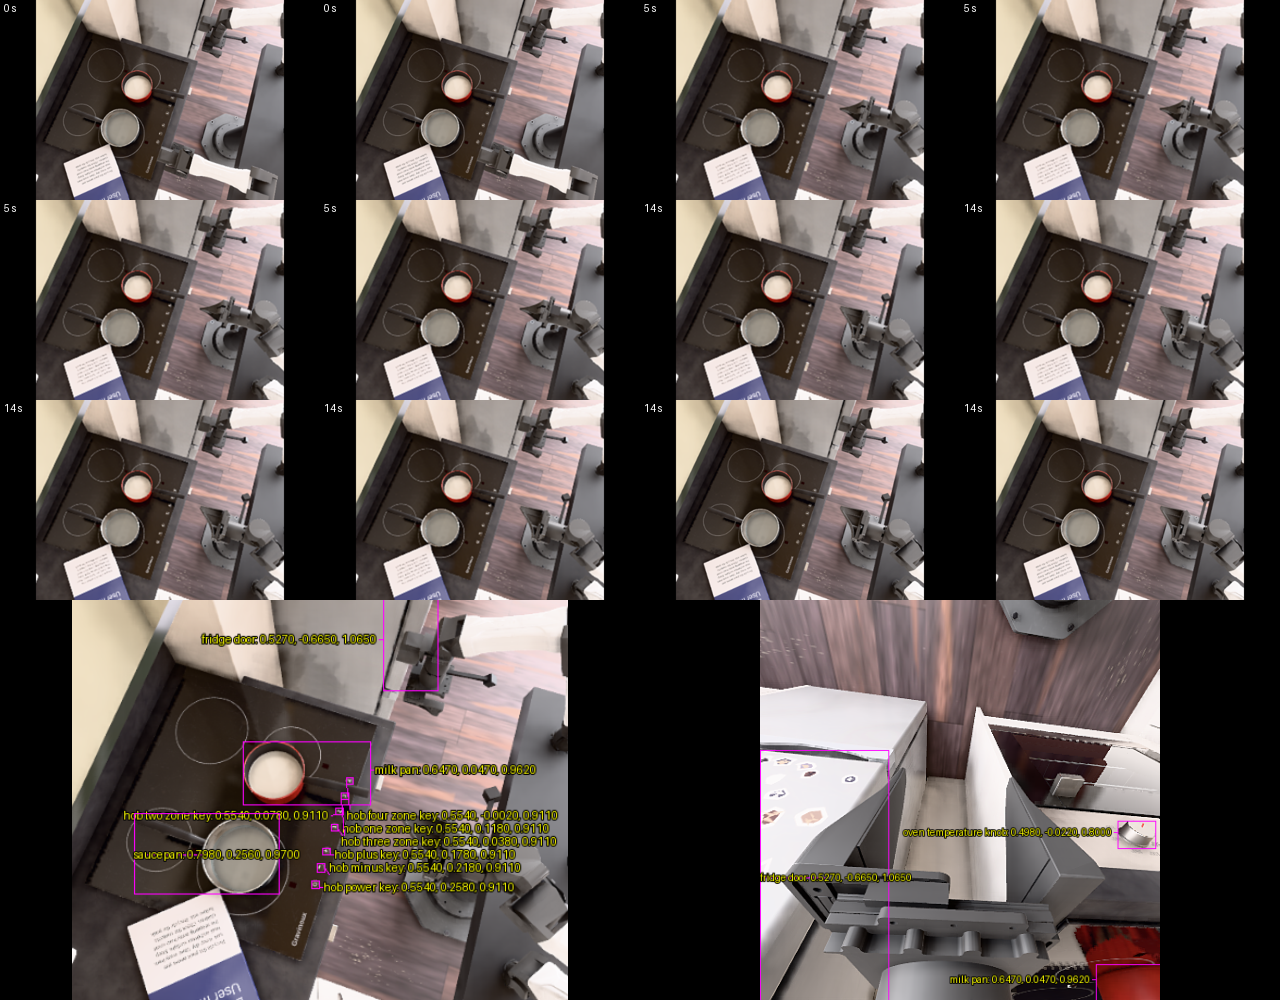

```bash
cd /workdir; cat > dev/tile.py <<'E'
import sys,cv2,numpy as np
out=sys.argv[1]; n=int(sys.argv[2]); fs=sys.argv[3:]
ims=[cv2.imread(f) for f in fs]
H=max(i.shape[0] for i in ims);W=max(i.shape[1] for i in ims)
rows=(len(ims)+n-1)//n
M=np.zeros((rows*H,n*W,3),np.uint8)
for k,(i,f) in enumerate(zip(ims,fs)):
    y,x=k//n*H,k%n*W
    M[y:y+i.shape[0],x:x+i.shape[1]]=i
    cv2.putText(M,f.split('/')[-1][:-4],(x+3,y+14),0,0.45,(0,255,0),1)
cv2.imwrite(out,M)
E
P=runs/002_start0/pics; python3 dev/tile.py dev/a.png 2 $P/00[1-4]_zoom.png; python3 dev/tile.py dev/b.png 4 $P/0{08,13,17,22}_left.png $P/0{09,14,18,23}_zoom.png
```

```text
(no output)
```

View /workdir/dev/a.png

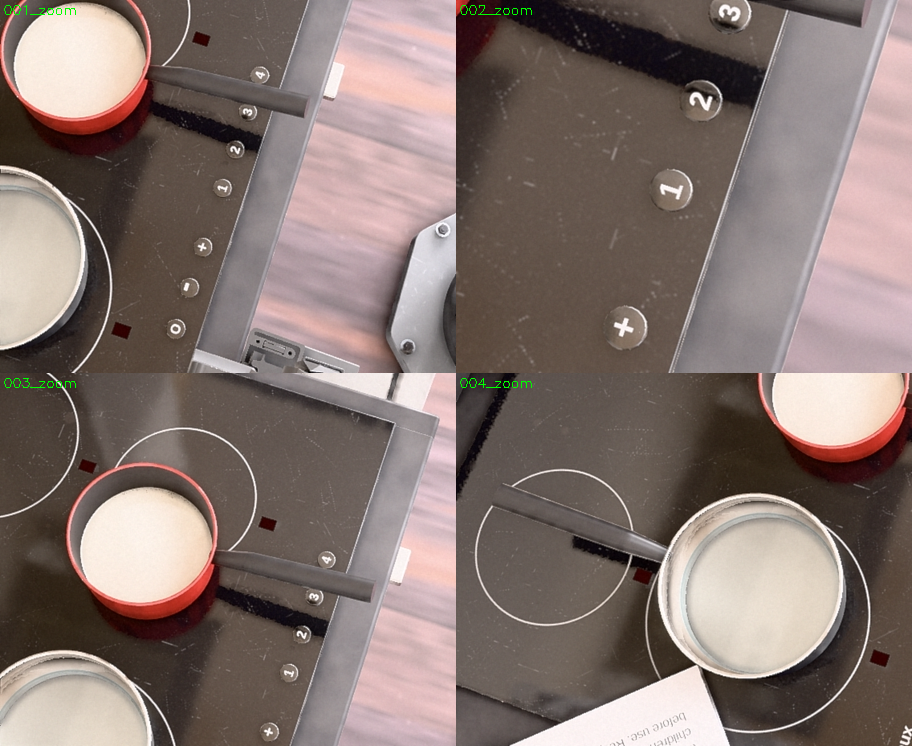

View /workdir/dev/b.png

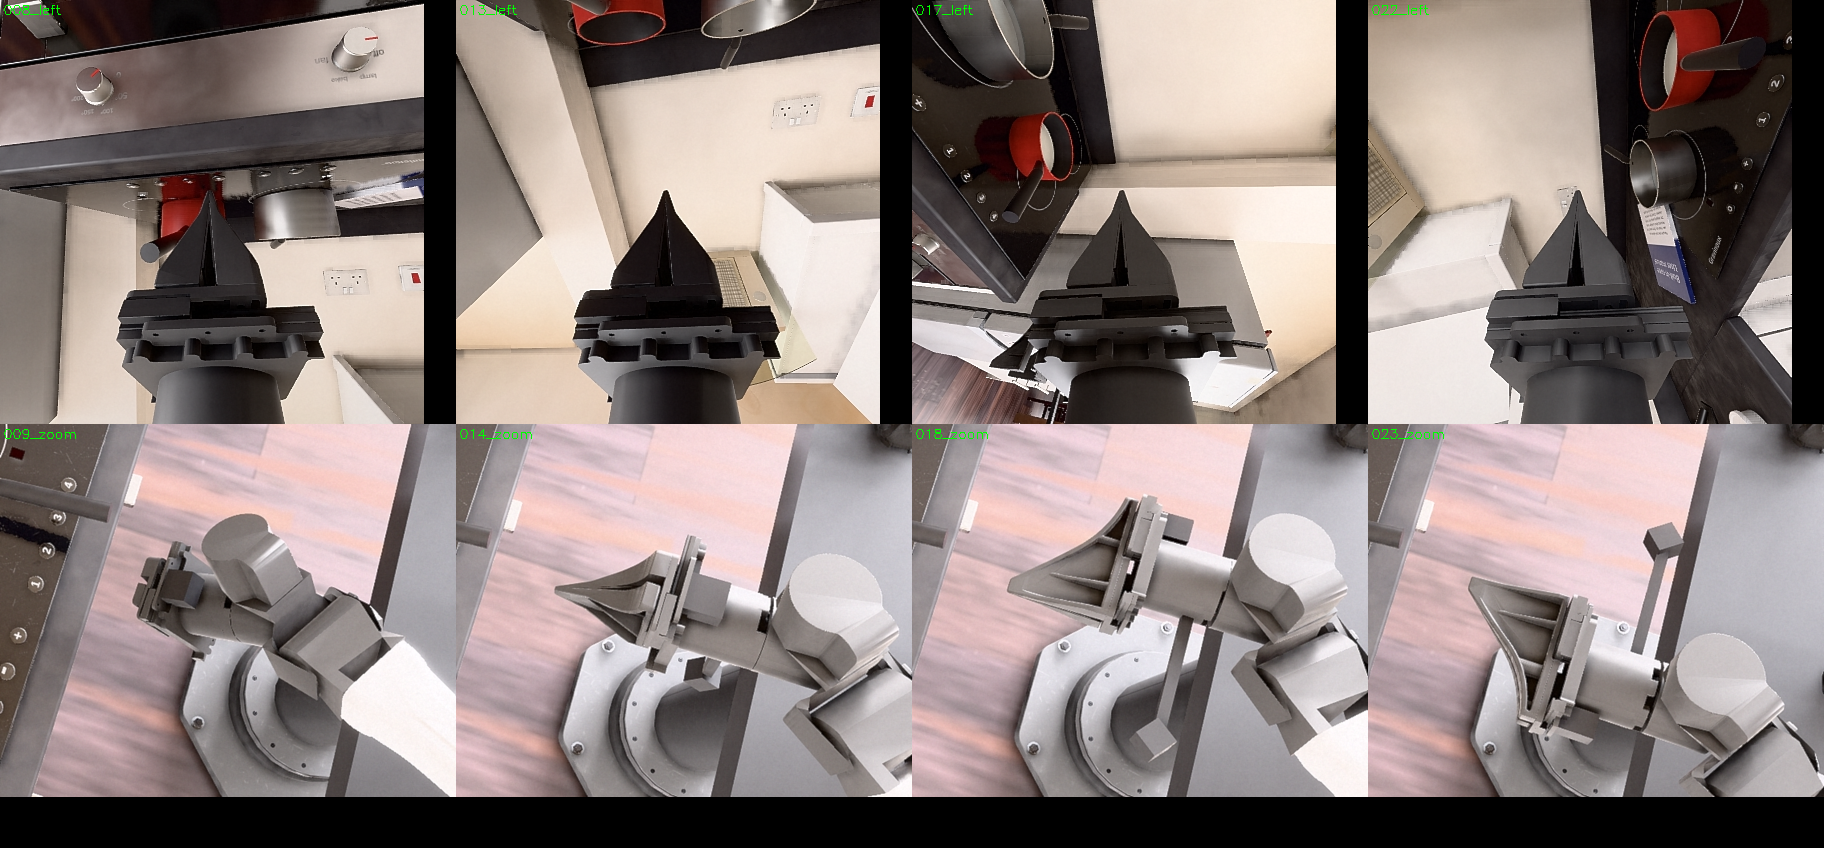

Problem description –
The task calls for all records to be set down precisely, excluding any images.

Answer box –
```bash
cd /workdir; cat > dev/tile.py <<'E'
import sys,cv2,numpy as np
out=sys.argv[1]; n=int(sys.argv[2]); fs=sys.argv[3:]
ims=[cv2.imread(f) for f in fs]
H=max(i.shape[0] for i in ims);W=max(i.shape[1] for i in ims)
rows=(len(ims)+n-1)//n
M=np.zeros((rows*H,n*W,3),np.uint8)
for k,(i,f) in enumerate(zip(ims,fs)):
    y,x=k//n*H,k%n*W
    M[y:y+i.shape[0],x:x+i.shape[1]]=i
    cv2.putText(M,f.split('/')[-1][:-4],(x+3,y+14),0,0.45,(0,255,0),1)
cv2.imwrite(out,M)
E
P=runs/002_start0/pics; python3 dev/tile.py dev/a.png 2 $P/00[1-4]_zoom.png; python3 dev/tile.py dev/b.png 4 $P/0{08,13,17,22}_left.png $P/0{09,14,18,23}_zoom.png
```

```text
(no output)
```

View /workdir/dev/a.png


View /workdir/dev/b.png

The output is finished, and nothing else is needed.